Service providers across the country are scrambling to figure out what the notice means and if their clients will be impacted. Legal services are a critical component of protecting trafficking survivors as well as other survivors of violence. Without the assistance of an attorney, survivors may struggle to access the lifesaving social services and the humanitarian immigration benefits for which they are eligible. They may not be able to establish child custody and support orders to protect their children, access a divorce to safely leave an abusive spouse, remove an abuser from their lease, sue their trafficker for back wages and damages, or a litany of other legal services needed to protect crime victims and their families every day.
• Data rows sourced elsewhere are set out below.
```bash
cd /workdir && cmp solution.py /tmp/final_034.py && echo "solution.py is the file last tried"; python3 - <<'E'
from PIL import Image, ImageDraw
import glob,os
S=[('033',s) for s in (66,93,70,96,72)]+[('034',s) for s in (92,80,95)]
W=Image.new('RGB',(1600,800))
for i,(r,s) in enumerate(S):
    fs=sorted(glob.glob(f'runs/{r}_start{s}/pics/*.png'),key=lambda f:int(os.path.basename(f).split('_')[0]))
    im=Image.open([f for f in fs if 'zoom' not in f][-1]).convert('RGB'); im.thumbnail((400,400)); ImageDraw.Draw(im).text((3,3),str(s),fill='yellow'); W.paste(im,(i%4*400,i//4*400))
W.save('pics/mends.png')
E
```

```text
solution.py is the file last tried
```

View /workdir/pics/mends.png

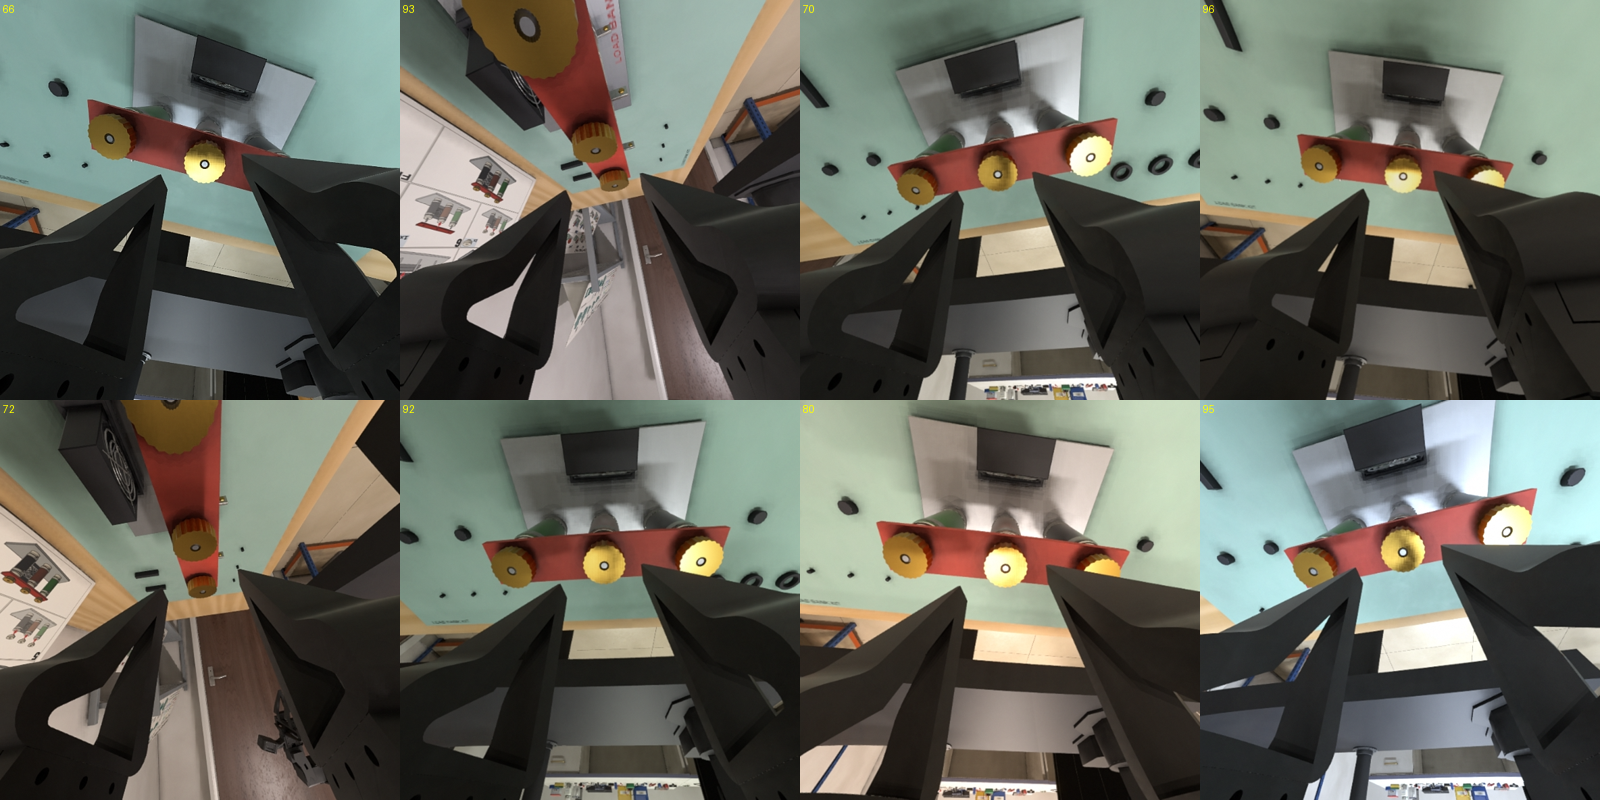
Any restriction on access to legal services puts survivors in danger. Without the promise of assistance in applying for immigration benefits and navigating the complex services landscape, immigrant survivors are less likely to come forward and may remain in trafficking situations for longer. It is an immense act of bravery to seek help, as traffickers may threaten survivors and their loved ones if they do. Without legal services, immigrant survivors are left without a way out of trafficking.

When survivors cannot come forward, all of our communities are made less safe. Without survivors coming forward, we cannot work together to make our communities safer by identifying the traffickers and ending their cycle of exploitation. Targeting immigrants has never been proven to reduce crime. Instead, it makes the most vulnerable in our communities more likely to experience exploitation and less able to flee it. Without legal services, we are giving the go-ahead for traffickers to continue exploiting immigrants in our communities without consequences.

This notice will create a chilling effect that prevents survivors from seeking help and shows reckless disregard for the needs of survivors. Survivors deserve access to services that lead to long-term safety. Any attack on some survivors is an attack on all.